Unter der Federführung des Vorstandsmitglieds Ramak Molavi (Gameduell) und von Verbandsjustiziar Kai Bodensiek (Brehm & v. Moers) hat der GAME e.V. fünf signifikante Punkte der neuen Reform gerügt, die bei genauer Überprüfung "zu unerträglichen Wettbewerbsnachteilen der deutschen Games-Branche führen" ohne den Urheber besser zu stellen:
- Computerspiele als komplexe Werke und die Besonderheiten der Games-Branche werden nicht berücksichtigt,
- Allgemeines Rückrufsrecht für Urheber nach 5 Jahren,
- Verkennung von Finanzierungsmodellen in der Games-Branche, die mit einem erfolgreichen Titel eine lange Reihe an weniger erfolgreichen Veröffentlichungen gegenfinanzieren,
- Mehrfachvergütungs- und umfassende Auskunftsansprüche für Urheber,
- Fehlende Ausnahmen für angestellte Urheber.

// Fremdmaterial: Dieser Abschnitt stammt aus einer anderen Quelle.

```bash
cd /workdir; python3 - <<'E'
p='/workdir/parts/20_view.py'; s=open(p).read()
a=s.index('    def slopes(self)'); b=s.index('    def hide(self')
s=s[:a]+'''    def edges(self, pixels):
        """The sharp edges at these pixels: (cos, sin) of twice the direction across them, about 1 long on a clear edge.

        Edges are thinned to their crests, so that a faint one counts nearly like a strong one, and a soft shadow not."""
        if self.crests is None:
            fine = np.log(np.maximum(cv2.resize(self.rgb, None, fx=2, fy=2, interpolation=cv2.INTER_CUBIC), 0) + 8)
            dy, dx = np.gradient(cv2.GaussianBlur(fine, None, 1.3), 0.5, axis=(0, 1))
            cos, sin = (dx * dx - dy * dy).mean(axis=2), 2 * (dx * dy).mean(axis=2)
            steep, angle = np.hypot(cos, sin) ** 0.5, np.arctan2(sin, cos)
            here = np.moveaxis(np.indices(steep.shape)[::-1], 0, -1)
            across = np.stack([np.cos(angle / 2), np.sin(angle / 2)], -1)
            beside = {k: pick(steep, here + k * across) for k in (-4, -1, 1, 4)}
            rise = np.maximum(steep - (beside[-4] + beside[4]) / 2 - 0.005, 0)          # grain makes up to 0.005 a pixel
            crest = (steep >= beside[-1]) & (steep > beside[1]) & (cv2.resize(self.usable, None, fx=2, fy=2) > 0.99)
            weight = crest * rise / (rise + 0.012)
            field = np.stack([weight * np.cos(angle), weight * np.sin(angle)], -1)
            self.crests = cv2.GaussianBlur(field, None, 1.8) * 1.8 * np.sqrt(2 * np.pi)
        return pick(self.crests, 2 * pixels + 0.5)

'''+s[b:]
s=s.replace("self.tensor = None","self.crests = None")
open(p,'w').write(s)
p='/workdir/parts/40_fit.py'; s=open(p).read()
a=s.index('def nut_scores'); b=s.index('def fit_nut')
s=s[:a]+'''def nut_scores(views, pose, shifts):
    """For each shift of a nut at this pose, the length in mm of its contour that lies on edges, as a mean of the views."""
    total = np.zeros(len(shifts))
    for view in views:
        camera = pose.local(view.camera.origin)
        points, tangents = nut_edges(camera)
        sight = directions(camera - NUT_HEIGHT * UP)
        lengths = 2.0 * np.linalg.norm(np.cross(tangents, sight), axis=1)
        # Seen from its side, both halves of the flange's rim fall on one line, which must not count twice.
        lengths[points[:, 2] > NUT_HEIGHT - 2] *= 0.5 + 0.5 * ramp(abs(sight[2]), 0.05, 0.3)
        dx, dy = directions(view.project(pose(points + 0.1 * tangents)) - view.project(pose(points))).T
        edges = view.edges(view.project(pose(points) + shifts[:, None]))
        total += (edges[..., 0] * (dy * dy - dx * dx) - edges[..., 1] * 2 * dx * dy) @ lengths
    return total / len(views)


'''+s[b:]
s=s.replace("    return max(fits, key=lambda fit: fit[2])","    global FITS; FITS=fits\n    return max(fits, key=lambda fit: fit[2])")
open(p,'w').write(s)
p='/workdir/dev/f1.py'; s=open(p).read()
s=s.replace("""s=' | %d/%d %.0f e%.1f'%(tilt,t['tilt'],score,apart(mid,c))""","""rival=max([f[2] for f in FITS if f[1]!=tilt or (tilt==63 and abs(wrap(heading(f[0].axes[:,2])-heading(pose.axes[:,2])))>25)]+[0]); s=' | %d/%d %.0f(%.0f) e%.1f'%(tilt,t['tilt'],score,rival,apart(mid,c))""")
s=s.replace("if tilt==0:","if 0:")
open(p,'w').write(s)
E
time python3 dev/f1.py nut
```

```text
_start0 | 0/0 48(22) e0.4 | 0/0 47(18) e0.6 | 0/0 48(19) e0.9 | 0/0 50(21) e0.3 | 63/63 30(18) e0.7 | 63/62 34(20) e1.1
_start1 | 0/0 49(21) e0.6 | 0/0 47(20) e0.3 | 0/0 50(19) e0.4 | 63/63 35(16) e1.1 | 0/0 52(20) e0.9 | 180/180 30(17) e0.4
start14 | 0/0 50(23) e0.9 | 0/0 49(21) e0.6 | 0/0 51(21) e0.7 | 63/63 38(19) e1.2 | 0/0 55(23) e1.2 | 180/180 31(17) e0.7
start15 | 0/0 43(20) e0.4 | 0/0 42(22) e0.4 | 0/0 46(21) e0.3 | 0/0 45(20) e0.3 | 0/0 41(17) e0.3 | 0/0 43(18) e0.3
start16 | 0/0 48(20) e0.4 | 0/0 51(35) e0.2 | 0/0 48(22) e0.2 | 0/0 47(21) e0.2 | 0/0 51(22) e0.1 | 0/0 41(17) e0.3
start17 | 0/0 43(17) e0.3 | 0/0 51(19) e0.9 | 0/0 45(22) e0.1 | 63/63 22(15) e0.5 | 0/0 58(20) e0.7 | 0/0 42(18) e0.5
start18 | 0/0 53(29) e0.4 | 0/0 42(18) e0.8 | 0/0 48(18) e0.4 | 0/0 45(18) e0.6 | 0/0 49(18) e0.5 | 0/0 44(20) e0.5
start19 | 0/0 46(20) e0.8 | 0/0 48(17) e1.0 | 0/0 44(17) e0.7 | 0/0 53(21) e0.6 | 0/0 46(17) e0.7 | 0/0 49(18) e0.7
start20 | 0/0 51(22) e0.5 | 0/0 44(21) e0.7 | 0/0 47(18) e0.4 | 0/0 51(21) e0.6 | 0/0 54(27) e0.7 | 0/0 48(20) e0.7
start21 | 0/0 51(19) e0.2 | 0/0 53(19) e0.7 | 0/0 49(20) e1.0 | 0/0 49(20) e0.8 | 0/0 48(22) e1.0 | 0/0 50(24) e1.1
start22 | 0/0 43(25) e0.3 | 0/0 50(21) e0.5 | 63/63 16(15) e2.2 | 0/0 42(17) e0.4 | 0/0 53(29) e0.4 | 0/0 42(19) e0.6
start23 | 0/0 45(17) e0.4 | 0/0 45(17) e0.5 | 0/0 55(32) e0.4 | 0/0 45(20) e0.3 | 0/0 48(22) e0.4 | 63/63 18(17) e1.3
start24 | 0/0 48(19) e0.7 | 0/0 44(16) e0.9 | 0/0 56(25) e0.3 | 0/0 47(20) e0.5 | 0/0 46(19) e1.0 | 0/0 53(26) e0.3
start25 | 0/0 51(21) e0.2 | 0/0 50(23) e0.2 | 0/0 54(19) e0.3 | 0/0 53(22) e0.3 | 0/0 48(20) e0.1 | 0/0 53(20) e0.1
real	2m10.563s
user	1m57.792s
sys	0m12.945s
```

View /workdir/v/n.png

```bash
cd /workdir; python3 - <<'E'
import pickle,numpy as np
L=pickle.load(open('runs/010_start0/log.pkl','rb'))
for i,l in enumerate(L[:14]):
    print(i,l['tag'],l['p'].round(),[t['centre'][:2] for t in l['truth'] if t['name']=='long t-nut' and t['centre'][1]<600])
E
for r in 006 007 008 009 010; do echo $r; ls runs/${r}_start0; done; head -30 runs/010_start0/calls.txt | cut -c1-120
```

Eine ausführlichen Stellungnahme findet ihr hier. Kai Bodensiek führt aus: "Gerade die Umsetzung des Rückrufsrechtes nach 5 Jahren wird die deutsche Games-Branche international isolieren. Kein internationaler Partner wird in deutsche Spiele investieren, wenn er nach 5 Jahren seine Rechte erneut kaufen muss. Die Mehrfachvergütungsregelung führt zu erheblicher Rechtsunsicherheit. Praktisch muss dann jedes Games-Unternehmen einen heute unbekannten Anteil des Gewinns, nach einem unbekannten Schlüssel auf seine Mitarbeiter verteilen."
"Der Verband fordert die Politik im Allgemeinen und das Bundesjustizministerium im Speziellen auf, hier dringend tätig zu werden und die notwendigen Änderungen vorzunehmen. Die deutsche Games-Branche ist eine zukunftsträchtige Industrie, die durch die Vorschläge des Gesetzesentwurfs nur in ihrer Entwicklung gehindert wird. Hierdurch wird für viele Firmen der Branche eine unsichere Arbeitsatmosphäre geschaffen, die so in anderen Ländern nicht vorhanden ist. Deutschland droht somit noch weiter den internationalen Anschluss zu verlieren und das, obwohl bereits heute die Urheber fast durchgängig dauerhafte Arbeitnehmer in gesicherten Positionen sind. Als größte Interessenvertretung der deutschen Games-Branche sieht der GAME e.V. daher dringenden politischen Handlungsbedarf."